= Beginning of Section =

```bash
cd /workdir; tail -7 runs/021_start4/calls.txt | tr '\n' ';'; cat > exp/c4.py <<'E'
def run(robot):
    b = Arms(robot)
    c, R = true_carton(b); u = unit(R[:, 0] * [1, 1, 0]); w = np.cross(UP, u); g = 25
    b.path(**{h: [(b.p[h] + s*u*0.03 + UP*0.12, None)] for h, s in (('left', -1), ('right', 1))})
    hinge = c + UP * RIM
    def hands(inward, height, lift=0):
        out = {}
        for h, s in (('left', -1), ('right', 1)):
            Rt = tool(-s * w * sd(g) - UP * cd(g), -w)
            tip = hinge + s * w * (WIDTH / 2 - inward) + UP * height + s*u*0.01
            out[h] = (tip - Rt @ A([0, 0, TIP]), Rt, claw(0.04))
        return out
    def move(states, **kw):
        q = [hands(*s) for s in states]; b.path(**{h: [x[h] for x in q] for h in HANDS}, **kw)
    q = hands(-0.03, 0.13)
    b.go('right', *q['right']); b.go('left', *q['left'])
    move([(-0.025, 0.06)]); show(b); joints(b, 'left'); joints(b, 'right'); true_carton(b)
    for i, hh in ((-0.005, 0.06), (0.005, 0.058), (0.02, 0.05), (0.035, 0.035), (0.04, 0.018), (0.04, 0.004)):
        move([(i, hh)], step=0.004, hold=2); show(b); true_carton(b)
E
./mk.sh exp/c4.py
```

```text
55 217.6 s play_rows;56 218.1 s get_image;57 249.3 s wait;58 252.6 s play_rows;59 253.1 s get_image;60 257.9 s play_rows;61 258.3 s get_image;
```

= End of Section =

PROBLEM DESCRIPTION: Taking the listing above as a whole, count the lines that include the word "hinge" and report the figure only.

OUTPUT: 2